Okay, as most of you know, I'm not the type to sit down and create a four part blog series about the financial crisis that hit America in 2008. I'm going to make some points and if you want to dig deeper, be my guest. But I have long ventured that the financial crisis in America that happened in 2008, JUST when John McCain's momentum was building against Barack Hussein Obama was simply too coincidental. It is my theory that George Soros manufactured the financial crisis. Now don't get me wrong, I'm not refuting that the financial institutions and home mortgage market weren't like dry kindling awaiting a spark, but that is exactly what Soros did- he lit the mutherfucker up like a Los Angeles brush fire.

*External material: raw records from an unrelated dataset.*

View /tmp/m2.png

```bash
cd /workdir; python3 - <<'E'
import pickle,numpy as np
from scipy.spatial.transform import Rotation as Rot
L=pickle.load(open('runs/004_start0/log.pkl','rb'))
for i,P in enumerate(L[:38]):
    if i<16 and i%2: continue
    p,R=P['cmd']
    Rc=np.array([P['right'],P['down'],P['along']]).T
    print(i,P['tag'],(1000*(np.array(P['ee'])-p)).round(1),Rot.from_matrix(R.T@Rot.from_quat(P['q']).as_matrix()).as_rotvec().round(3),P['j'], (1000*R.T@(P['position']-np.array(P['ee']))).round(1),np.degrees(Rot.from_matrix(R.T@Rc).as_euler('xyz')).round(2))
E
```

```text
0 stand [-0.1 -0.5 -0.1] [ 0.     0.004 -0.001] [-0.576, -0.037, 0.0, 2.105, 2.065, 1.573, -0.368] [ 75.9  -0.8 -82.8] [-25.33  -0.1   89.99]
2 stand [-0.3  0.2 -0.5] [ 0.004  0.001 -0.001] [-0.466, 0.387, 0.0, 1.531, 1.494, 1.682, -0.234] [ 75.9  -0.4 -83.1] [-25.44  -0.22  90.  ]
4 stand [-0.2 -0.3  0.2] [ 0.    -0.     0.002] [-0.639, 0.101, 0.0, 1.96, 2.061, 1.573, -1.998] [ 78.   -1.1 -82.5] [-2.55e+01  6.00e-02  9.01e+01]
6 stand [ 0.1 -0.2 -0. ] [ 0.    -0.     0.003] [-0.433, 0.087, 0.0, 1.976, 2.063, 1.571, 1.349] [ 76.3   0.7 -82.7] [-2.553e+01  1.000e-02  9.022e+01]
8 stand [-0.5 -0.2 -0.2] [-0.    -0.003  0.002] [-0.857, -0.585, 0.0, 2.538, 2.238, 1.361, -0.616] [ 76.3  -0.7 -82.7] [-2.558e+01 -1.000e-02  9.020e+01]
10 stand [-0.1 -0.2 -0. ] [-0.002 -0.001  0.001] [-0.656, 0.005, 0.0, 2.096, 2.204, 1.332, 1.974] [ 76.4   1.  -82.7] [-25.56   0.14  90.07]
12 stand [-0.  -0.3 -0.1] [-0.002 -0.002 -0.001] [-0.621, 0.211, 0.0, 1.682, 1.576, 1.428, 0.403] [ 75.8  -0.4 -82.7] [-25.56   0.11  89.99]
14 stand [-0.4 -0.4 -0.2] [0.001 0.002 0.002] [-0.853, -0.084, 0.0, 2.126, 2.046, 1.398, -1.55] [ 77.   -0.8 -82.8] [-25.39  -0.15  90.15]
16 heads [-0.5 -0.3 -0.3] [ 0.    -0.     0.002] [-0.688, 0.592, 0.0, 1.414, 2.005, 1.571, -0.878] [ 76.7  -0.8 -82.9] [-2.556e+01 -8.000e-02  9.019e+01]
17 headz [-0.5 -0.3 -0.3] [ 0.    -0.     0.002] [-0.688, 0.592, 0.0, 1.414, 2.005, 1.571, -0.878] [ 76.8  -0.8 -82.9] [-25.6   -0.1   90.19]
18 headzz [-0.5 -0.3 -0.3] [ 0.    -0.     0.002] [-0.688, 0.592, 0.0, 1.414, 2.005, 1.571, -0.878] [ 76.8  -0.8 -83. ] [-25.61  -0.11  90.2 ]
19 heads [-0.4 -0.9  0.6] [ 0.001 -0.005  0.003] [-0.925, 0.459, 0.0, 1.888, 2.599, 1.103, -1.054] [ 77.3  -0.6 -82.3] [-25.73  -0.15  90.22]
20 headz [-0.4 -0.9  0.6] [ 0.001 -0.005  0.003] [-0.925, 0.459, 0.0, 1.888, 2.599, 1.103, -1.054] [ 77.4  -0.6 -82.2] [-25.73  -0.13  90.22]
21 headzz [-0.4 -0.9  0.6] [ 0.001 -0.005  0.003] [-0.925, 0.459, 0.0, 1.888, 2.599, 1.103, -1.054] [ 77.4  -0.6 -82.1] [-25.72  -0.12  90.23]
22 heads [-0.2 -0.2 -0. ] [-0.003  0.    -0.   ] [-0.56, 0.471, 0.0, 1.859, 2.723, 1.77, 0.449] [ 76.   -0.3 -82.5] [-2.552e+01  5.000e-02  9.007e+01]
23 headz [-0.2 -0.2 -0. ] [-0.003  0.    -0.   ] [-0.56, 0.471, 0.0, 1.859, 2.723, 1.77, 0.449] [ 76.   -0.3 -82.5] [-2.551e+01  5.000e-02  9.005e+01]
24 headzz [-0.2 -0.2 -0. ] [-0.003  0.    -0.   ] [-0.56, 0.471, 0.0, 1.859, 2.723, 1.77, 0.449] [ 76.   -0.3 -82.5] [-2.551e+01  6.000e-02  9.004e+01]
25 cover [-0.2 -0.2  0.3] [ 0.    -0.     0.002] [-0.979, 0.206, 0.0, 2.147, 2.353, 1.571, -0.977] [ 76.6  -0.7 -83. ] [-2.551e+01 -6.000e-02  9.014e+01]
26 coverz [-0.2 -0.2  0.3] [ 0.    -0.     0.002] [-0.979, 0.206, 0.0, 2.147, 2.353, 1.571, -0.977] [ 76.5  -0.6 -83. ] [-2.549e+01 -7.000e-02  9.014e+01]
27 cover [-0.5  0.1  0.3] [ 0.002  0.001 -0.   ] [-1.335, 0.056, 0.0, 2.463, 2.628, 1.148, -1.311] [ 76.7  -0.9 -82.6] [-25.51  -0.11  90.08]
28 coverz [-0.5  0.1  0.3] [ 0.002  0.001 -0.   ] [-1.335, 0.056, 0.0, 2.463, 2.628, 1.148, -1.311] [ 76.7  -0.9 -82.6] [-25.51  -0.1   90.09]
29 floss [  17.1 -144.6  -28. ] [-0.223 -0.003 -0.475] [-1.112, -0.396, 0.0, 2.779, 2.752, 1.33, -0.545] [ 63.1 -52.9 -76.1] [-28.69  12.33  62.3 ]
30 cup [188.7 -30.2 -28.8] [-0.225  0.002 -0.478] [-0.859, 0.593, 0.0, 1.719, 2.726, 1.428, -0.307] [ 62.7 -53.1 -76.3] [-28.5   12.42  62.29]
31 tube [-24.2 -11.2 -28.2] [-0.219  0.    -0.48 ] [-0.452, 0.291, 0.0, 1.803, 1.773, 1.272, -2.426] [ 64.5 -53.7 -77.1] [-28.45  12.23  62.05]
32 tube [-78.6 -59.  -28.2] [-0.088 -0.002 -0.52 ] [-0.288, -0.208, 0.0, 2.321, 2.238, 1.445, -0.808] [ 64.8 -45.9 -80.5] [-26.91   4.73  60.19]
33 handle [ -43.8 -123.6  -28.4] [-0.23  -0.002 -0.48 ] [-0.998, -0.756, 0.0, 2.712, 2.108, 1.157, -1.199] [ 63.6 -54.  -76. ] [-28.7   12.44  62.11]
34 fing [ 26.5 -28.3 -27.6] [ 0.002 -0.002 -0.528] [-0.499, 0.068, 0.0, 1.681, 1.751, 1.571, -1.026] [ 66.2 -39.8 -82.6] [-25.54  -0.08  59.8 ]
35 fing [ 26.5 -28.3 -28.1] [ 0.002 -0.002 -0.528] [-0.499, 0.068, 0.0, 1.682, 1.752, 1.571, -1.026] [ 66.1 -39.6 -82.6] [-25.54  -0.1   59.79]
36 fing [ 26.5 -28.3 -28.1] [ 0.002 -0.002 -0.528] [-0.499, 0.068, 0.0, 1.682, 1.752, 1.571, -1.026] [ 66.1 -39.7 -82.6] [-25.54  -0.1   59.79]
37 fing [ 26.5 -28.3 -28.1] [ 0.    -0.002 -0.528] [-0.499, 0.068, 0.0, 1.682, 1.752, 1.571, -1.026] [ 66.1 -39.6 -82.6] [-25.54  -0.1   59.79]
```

Let me lay it out for you and then I'll provide some excerpts from some articles back in 2008 and one that came out today:
1. George Soros, after viewing the decline of Barack Hussein Obama's lead in the polls in the summer of 2008, decided he needed one financial institution to fail, thus causing a domino effect in all financial institutions and would create the economic chaos that could be blamed on George W. Bush. Soros chose Lehman Brothers. Why Lehman? Well, it was one of the biggest around, one that he could manipulate because of his investments there and finally, it would also be the best "cover up" for him. You see folks, when Lehman Brothers failed, the news reports that came out on it detailed in EVERY story how George Soros had lost MILLIONS of dollars in that crash. Obviously, George Soros wouldn't cause a failure of an institution that would cost him millions of dollars, now would he? Or is $120 million petty cash for Soros in order for him to own the Presidency of the United States of America?
2. Remember this - the Lehman Brothers failure happened BEFORE that AIG failure. One might contend that Soros had planned on AIG's takedown because that would inherently affect the U.S. Government and cause the government to step in - but how could Soros affect the fall of AIG? Well, my contention is that he KNEW that the Lehman Brothers failure would cast all eyes on AIG.
3. And now, almost a year later to the day, George Soros is having a big belly laugh at all of America as he will finally try to recoup some of his losses as Lehman Brothers is STILL being traded and today we saw the price of Lehman Brothers skyrocket as a percentage of its selling price.
Okay, now for back up. Regarding how Soros was able to manipulate the cover up of his involvement by the media announcing his losses at Lehman, here's this report from The New York Sun , let's look at the opening paragraphs:
Billionaire George Soros's hedge fund may have lost at least $120 million on its stake in Lehman Brothers Holdings Inc., mostly acquired in the second quarter, as the investment bank suffered its worst financial result.
Soros Fund Management LLC, which manages $20 billion, purchased 9.47 million shares, or about 1.4% of New York-based Lehman, between March 31 and June 30, according to a filing with the Securities and Exchange Commission. The losses could be as high as $380 million, depending on when Mr. Soros purchased the stake and if he still owns the shares.
By the way, click on the link to the NYSun report and check out the date of that story.
Now, let's look at a further description afterwards about the effects of Lehman Brothers' failure, from the article at the New York Times:
But even as the fates of Lehman and Merrill hung in the balance, another crisis loomed as the insurance giant American International Group appeared to teeter. Staggered by losses stemming from the credit crisis, A.I.G. sought a $40 billion lifeline from the Federal Reserve, without which the company may have only days to survive.
The stunning series of events culminated a weekend of frantic around-the-clock negotiations, as Wall Street bankers huddled in meetings at the behest of Bush administration officials to try to avoid a downward spiral in the markets stemming from a crisis of confidence
Shares of Lehman Brothers Holdings Inc. jumped in over-the-counter trading Monday despite analysts warnings that prices will eventually dwindle down to nothing.
The 158-year-old Lehman filed for Chapter 11 bankruptcy protection in September, and its stock was suspended from trading on the New York Stock Exchange.
Still, shares of Lehman, which have sat at around 5 cents over the past several months, surged as much as 17 cents, or more than 100 percent, to a high of 32 cents intraday Monday, closing at 19 cents, up 4 cents, on the over-the-counter Pink Sheets. The stock has traded heavily over the past few days during a period when activity normally fades as traders take vacations.
"In theory, after you pay off creditors there should be nothing left, so there just shouldn't be any value in the stock," said Anton Schutz, portfolio manager at Burnham Financial Industries Fund. "Why they're still trading is a question everyone is asking. It's sort of crazy."
Let's face it. George Soros is an old man. He'll be dead before he really cares to be. But at this point in life, he's beyond making billions more dollars...his life is now consumed on not shifting dollars around, it's not about even affecting the way companies do business, and it's not even him trying to influence a political party in this country. George Soros simply wants to play chess with nations of this world. This sorry excuse of a human being wishes for nothing more than on his death bed to know that he molded the world into the image he has dreamed of for decades.